Unlike in the case of collective redundancies, there is no statutory obligation on an employer to consult with an employee in an individual redundancy situation. The obligation to consult is instead implied through the onus on employers to act reasonably. When effecting a redundancy, a fair process involves explaining the objective business rationale for the proposed redundancy, informing the impacted employees that their role is "at risk" of redundancy, and holding a number of consultation meetings to explore proposed alternatives (including any suitable alternative roles or redeployment opportunities) to making the role redundant. 

Short-circuiting the individual redundancy process 

Employers typically hold a number of consultation meetings running over a period of between two and four weeks, depending on the circumstances of the proposed redundancy and what suggestions are being considered. Many of the recent headlines have turned on somewhat "short-circuited" redundancy processes. Some key trends include whether or not an individual redundancy consultation process can be completed within one week or whether or not IT / office access can be cut off prior to the conclusion of the consultation process. These trends have certainly generated headlines and, in addition to the employee relations issues that may arise, the legal risk with these approaches is that the meaningfulness of the consultation processes may be called into question. 

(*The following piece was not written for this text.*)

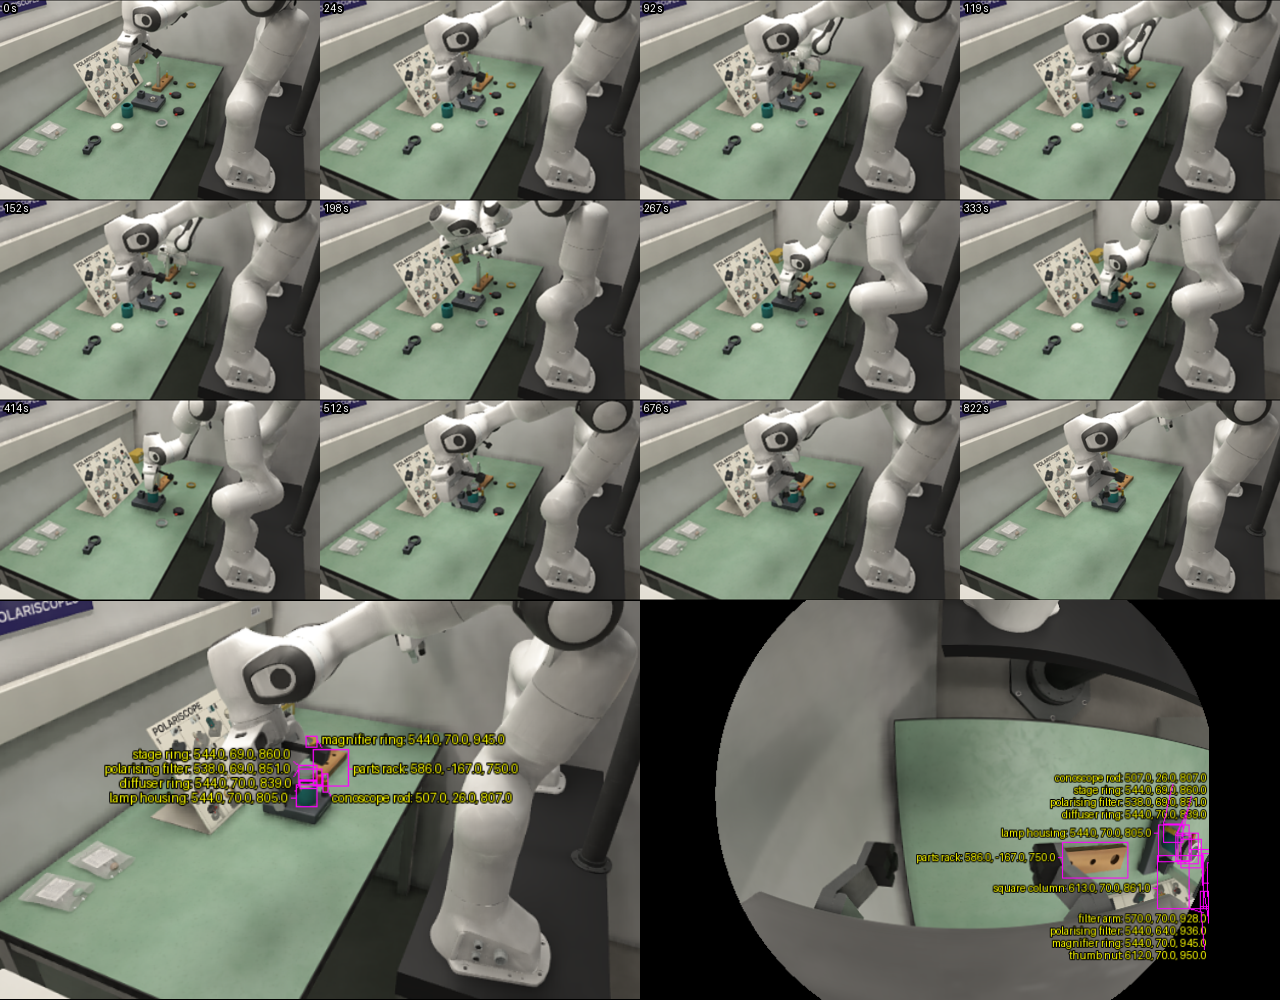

Employee communication ending up in the hands of the media

Organisations should be cognisant that regardless of documents being marked "private and confidential" or employees being fully advised of the requirement to maintain confidentiality in respect of the process, relevant correspondence and details of how the process is being run could end up in the court of public opinion (i.e. news outlets or social media platforms). Careful and considered drafting of the documentation involved in the process and strict adherence to pre-prepared scripts will mitigate any potential PR fall-out. 

Conclusion 

When effecting redundancies in Ireland, take note of the following: 

  • Remember the formula! Fair reason + fair process = fair dismissal on the grounds of redundancy
  • Preparation is key
  • Consider if the reason for the redundancy can withstand scrutiny by the WRC
  • Who will run the process and check that they have the relevant corporate authority
  • Expediting a process can undermine meaningful consultation
  • Consideration must be given to alternatives to the proposed redundancy
  • Keep a paper trail as evidence that fair procedures were afforded and the redundancy situation is genuine and based on objective grounds
  • DSARs are a sharp tool in an employee's arsenal so beware of what is recorded in writing!